Talking to Myself Forty-Nine  November 22, 2020

Who wants to know the dark side

of our human nature? I haven’t 

especially sought it out but decided

to teach Villon’s poetry, the Testament,

in particular, a moral treatise of the

400s in Paris, which he knew well.

He was hounded and hunted for

his knowledge, and he did break

a few laws and was exiled from

Paris as he was dying. He left

information behind him, forgave

his enemies and hoped for the

protection of Heaven. I’m guessing

he wanted his Testament published,

and it was the underbelly of Paris

revealed–all those priests and

powerful citizens who overindulged

in sex and drink. He knew them all

and had sinned himself. His assumption

was: God honors honesty.

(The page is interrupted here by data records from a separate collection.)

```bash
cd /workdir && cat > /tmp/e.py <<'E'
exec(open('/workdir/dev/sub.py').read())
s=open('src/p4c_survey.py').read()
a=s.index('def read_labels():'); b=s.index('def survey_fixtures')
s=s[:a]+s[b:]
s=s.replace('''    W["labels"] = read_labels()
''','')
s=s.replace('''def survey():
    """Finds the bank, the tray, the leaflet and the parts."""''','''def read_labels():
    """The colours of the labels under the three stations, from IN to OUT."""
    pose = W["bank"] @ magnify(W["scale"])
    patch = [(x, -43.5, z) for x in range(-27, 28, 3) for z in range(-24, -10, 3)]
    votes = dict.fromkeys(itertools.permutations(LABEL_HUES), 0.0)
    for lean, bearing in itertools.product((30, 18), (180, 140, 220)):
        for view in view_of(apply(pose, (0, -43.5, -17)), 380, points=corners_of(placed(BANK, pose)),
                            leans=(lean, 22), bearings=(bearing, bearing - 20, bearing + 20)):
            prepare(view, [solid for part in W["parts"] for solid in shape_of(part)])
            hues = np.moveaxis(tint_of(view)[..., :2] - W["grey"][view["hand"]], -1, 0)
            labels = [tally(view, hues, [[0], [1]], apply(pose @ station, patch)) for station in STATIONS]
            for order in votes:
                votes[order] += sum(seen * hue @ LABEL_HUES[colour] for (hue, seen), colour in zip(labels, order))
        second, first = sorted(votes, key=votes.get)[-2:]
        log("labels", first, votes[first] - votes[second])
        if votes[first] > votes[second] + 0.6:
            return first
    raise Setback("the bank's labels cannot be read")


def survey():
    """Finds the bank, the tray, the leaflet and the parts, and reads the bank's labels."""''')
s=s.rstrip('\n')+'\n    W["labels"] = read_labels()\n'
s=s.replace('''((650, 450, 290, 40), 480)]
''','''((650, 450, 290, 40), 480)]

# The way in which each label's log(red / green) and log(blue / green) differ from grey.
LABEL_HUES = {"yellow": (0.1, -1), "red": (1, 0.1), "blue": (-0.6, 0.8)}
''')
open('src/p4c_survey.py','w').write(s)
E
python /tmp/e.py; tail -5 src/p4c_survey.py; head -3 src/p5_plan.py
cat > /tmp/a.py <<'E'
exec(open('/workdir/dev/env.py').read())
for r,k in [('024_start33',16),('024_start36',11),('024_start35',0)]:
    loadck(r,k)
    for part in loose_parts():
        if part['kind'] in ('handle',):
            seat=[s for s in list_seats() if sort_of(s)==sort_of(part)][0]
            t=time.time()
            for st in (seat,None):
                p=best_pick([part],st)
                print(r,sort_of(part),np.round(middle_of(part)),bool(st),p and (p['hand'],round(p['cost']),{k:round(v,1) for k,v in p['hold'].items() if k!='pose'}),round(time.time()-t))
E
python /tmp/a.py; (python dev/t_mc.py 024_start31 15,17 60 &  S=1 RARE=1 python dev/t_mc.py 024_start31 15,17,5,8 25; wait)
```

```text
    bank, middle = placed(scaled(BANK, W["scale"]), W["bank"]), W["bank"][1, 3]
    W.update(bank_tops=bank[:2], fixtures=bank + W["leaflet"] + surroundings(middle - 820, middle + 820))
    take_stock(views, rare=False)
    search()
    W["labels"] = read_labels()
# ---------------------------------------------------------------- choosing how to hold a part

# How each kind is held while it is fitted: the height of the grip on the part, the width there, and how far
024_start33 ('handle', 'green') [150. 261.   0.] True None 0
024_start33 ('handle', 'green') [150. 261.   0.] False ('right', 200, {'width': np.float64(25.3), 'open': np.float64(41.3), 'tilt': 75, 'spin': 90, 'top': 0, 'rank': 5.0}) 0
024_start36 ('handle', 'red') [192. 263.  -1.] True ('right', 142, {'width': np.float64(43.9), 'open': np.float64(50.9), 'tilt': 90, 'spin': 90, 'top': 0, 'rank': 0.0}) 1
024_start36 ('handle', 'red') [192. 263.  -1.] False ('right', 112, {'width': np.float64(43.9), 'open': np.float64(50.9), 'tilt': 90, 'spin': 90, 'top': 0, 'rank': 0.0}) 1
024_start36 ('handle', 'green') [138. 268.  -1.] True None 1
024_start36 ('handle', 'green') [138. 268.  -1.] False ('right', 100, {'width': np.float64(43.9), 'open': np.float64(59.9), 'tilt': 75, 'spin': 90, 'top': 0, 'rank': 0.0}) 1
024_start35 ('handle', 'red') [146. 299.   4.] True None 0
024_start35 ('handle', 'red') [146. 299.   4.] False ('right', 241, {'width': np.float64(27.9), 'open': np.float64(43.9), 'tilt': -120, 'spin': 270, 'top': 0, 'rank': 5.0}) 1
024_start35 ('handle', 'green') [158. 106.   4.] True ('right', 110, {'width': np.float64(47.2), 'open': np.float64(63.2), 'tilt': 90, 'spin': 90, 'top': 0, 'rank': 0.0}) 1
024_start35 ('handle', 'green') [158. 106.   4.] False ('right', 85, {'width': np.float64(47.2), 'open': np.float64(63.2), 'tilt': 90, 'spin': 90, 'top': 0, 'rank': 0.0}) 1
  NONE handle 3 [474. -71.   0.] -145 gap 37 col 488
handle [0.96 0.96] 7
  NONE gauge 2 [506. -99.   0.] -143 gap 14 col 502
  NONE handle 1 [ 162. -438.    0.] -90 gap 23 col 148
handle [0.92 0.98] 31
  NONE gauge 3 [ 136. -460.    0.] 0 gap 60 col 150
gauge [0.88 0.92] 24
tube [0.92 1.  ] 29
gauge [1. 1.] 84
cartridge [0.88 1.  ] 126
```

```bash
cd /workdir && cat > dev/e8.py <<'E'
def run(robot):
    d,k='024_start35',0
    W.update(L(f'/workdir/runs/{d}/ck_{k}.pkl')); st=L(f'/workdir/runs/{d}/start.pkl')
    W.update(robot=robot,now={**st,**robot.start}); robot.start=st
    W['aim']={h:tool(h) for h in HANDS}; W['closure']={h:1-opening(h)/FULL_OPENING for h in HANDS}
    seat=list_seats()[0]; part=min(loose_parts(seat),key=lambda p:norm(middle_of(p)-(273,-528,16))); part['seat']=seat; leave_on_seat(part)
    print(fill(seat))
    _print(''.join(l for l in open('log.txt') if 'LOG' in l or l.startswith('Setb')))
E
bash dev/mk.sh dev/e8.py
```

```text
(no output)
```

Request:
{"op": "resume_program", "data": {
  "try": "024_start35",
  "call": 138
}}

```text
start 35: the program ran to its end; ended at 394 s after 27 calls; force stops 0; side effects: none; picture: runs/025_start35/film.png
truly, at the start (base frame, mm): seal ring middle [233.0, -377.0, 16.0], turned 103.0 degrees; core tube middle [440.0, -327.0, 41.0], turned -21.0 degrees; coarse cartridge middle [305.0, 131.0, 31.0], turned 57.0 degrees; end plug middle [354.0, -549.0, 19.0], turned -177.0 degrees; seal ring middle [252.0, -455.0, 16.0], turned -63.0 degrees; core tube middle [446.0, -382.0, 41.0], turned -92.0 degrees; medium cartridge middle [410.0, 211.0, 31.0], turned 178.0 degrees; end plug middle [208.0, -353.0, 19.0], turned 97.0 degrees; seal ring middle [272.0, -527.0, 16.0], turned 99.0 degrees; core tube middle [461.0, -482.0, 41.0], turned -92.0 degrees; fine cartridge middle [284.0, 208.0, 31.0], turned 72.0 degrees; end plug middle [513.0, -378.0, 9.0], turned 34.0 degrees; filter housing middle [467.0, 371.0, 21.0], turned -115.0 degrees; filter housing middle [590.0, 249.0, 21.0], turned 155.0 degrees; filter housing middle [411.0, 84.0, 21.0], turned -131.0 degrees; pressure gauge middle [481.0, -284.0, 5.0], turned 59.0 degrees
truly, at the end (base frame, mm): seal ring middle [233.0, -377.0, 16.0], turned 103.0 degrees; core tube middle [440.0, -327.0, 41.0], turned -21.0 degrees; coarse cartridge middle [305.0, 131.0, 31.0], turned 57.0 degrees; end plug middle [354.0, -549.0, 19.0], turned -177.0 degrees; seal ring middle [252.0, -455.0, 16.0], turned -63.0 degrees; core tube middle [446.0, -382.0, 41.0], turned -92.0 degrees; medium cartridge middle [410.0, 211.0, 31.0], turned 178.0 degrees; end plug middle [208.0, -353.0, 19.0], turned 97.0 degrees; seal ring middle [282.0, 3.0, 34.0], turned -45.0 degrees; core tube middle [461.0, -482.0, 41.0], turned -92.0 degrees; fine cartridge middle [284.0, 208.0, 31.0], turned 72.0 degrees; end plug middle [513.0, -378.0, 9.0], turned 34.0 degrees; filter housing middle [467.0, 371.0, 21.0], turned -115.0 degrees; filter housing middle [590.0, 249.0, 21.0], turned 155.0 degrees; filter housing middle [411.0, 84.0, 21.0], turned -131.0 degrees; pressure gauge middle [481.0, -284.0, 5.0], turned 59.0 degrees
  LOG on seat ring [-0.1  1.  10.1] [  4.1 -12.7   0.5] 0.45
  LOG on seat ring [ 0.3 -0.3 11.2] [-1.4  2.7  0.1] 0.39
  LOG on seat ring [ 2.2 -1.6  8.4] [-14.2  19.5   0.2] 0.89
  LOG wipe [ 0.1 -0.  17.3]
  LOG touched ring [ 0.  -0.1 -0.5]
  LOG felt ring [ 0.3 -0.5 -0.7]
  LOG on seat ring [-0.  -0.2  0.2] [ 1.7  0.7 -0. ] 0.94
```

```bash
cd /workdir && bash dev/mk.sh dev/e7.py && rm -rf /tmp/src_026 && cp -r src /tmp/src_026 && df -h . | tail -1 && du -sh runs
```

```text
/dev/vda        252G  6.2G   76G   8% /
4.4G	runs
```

If I’d lived

then, I would not have known those

prostitutes, would probably not have 

imagined the trickery and debauchery

that existed behind the scenes of the

wealthiest citizens. But Villon 

claimed a place in literary history 

for his poetry. He comes after Dante,

who put so many of his fellow 

citizens in hell and his beloved

Beatrice in Heaven. Chaucer also

showed where people failed the

moral behavior expected of them,

Villon is only a century before

Shakespeare. Somehow I wasn’t

surprised. He obviously had fun

with naming this dark side of French

history, and he must have made

some people love him else they

wouldn’t have published him in 1489.

I believe he enjoyed every word he

wrote, as I’ve enjoyed upsetting

those who misuse power and want

to rid themselves of their critics.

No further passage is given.